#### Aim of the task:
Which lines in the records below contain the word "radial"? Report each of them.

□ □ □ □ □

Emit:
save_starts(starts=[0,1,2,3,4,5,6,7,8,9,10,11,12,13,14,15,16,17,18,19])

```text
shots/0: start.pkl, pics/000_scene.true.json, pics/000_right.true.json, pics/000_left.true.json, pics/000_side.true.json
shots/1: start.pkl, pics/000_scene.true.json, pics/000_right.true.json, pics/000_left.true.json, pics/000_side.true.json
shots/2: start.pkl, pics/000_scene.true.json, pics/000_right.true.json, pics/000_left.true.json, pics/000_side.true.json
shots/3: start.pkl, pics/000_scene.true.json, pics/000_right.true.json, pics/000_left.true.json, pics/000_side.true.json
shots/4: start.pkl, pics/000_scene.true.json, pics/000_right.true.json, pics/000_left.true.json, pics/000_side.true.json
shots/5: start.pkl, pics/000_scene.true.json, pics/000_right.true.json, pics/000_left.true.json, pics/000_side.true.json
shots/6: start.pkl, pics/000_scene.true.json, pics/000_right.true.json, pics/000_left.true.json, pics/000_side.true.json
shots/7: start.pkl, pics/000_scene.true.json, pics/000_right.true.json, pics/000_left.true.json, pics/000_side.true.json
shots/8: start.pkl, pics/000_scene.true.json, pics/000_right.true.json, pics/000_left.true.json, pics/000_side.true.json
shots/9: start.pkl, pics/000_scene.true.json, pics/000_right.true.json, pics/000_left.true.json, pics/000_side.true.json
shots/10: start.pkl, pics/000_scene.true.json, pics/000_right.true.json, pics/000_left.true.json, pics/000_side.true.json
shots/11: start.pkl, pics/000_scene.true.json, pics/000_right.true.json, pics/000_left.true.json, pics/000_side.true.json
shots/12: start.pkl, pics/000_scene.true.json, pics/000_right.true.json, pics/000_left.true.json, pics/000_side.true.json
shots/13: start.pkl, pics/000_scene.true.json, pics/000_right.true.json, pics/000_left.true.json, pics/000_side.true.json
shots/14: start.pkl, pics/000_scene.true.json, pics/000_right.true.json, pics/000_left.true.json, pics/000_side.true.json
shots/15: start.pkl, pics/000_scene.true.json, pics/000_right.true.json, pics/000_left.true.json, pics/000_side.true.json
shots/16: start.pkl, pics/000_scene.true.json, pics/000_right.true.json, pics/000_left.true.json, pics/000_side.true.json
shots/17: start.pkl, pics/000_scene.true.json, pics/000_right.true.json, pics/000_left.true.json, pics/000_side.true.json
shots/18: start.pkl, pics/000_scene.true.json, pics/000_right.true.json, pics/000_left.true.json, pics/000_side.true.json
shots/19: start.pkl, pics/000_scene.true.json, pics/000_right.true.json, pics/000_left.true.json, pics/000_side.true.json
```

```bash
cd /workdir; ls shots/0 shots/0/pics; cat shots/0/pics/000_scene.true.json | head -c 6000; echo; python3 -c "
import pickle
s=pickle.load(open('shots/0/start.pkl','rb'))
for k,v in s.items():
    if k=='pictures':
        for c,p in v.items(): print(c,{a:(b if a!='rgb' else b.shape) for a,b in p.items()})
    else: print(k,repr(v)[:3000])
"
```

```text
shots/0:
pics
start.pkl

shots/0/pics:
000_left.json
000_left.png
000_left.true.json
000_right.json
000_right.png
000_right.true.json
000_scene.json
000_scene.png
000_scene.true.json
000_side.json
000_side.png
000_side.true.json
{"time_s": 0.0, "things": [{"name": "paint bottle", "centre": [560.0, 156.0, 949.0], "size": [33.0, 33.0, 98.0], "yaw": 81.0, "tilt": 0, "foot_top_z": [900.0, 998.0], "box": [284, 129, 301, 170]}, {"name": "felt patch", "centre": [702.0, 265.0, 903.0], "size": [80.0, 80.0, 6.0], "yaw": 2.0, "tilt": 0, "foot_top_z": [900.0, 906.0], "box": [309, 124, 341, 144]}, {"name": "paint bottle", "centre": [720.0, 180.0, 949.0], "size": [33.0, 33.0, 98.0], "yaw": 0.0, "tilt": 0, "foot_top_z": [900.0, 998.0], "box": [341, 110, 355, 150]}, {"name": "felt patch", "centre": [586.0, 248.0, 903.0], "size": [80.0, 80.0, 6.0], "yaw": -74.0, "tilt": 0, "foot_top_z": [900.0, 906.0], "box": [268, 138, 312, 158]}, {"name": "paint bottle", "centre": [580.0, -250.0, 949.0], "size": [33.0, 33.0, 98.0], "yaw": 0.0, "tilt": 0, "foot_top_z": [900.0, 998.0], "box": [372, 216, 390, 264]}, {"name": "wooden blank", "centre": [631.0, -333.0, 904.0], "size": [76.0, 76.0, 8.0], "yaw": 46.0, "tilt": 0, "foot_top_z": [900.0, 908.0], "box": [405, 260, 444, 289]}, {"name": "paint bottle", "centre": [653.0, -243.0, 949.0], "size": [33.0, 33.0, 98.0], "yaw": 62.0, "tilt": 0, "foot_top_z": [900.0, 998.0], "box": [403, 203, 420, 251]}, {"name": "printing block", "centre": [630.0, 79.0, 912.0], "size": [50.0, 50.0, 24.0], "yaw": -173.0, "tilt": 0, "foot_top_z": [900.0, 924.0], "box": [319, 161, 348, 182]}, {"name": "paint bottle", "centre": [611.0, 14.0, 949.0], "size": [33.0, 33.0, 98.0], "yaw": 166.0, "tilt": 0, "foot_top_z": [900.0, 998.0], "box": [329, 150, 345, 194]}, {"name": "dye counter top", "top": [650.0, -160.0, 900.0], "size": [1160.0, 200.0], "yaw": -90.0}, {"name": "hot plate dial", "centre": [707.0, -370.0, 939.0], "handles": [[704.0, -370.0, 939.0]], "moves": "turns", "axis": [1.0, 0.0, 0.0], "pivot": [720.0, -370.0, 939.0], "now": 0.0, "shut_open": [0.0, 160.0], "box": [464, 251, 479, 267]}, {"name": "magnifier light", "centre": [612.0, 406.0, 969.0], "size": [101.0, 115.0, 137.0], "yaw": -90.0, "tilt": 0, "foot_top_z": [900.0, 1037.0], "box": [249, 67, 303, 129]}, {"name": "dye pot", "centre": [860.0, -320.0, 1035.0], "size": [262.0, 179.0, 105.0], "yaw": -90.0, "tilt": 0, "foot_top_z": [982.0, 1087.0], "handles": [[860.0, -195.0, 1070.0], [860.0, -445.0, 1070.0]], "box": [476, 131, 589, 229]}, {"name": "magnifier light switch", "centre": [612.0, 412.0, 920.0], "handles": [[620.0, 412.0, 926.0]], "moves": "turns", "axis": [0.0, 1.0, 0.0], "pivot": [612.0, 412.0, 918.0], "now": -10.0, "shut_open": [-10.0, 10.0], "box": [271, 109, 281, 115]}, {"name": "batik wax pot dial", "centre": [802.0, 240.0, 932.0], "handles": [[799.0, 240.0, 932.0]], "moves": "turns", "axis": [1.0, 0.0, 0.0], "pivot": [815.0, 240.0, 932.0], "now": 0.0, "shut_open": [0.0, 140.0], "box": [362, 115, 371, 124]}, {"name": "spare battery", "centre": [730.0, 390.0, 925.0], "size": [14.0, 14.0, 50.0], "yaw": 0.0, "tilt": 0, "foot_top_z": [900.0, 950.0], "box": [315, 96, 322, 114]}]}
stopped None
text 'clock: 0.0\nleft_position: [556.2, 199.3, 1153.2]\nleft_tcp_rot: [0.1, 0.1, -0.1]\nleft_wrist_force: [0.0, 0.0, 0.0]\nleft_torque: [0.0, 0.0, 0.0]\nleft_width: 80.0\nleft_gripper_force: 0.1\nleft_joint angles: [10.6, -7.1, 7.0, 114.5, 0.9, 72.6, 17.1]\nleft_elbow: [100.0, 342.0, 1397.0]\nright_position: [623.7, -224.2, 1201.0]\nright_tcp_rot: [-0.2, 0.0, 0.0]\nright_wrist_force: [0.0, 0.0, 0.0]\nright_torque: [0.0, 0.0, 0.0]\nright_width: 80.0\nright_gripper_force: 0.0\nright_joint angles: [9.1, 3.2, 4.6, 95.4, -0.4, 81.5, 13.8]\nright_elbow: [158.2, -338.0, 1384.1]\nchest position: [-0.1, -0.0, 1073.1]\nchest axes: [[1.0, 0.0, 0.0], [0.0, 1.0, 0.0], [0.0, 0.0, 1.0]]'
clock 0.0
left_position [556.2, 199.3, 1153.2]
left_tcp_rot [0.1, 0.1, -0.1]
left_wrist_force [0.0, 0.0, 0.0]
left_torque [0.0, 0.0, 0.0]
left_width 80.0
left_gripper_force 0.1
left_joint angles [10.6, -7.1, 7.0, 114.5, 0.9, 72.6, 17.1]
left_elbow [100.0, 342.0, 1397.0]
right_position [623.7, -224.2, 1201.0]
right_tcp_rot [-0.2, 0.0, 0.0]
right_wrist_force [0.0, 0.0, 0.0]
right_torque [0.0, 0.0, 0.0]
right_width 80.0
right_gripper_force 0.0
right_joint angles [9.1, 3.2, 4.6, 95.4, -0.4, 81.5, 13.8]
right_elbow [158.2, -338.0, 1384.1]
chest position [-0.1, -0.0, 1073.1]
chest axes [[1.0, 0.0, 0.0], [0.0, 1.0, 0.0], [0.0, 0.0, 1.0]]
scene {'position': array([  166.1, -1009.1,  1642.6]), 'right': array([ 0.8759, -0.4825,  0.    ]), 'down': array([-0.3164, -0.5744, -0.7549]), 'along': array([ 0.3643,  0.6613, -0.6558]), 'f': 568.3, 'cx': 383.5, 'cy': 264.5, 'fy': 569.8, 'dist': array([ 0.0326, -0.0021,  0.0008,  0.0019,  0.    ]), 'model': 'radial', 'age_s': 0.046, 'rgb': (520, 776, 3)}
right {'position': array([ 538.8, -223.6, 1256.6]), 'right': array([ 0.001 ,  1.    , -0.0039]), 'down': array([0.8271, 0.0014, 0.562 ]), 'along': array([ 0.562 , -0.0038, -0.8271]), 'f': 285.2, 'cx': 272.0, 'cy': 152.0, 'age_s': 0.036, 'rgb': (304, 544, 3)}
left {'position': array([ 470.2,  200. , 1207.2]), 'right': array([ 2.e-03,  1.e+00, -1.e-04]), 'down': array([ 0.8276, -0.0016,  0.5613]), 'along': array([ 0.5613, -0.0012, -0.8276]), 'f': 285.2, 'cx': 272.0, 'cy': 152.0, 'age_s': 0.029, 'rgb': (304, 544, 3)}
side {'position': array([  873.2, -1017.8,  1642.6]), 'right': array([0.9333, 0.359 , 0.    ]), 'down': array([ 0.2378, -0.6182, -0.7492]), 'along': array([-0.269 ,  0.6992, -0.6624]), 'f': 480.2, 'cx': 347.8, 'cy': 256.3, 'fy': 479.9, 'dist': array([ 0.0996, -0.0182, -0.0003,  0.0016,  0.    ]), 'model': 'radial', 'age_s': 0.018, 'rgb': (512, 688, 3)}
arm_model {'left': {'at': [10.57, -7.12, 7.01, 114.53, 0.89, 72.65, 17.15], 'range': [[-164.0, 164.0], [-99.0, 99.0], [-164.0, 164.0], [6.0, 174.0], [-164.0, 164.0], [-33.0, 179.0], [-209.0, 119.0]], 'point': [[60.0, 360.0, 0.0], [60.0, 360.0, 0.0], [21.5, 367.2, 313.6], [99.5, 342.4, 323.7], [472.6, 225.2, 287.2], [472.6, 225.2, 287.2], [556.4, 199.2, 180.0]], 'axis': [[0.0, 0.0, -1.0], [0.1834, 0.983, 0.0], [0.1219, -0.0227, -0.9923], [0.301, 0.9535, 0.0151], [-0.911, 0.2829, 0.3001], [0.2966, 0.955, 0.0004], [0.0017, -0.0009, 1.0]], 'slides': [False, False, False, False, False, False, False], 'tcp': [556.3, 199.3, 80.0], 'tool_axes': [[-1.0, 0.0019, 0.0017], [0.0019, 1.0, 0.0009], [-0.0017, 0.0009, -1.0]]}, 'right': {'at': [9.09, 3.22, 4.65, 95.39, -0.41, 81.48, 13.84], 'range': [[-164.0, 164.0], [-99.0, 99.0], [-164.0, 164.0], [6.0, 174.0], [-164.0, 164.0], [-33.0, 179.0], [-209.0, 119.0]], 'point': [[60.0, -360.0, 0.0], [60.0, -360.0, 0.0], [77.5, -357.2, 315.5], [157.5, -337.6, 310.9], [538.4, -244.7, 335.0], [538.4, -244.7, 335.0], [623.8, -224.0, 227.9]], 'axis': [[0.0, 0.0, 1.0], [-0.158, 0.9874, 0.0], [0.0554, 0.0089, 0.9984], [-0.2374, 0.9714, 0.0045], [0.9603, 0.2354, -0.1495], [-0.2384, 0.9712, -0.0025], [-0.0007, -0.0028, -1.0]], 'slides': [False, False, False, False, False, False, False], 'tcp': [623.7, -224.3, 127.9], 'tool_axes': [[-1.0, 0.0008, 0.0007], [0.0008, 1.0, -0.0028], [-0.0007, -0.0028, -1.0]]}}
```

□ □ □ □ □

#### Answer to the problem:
scene {'position': array([  166.1, -1009.1,  1642.6]), 'right': array([ 0.8759, -0.4825,  0.    ]), 'down': array([-0.3164, -0.5744, -0.7549]), 'along': array([ 0.3643,  0.6613, -0.6558]), 'f': 568.3, 'cx': 383.5, 'cy': 264.5, 'fy': 569.8, 'dist': array([ 0.0326, -0.0021,  0.0008,  0.0019,  0.    ]), 'model': 'radial', 'age_s': 0.046, 'rgb': (520, 776, 3)}
side {'position': array([  873.2, -1017.8,  1642.6]), 'right': array([0.9333, 0.359 , 0.    ]), 'down': array([ 0.2378, -0.6182, -0.7492]), 'along': array([-0.269 ,  0.6992, -0.6624]), 'f': 480.2, 'cx': 347.8, 'cy': 256.3, 'fy': 479.9, 'dist': array([ 0.0996, -0.0182, -0.0003,  0.0016,  0.    ]), 'model': 'radial', 'age_s': 0.018, 'rgb': (512, 688, 3)}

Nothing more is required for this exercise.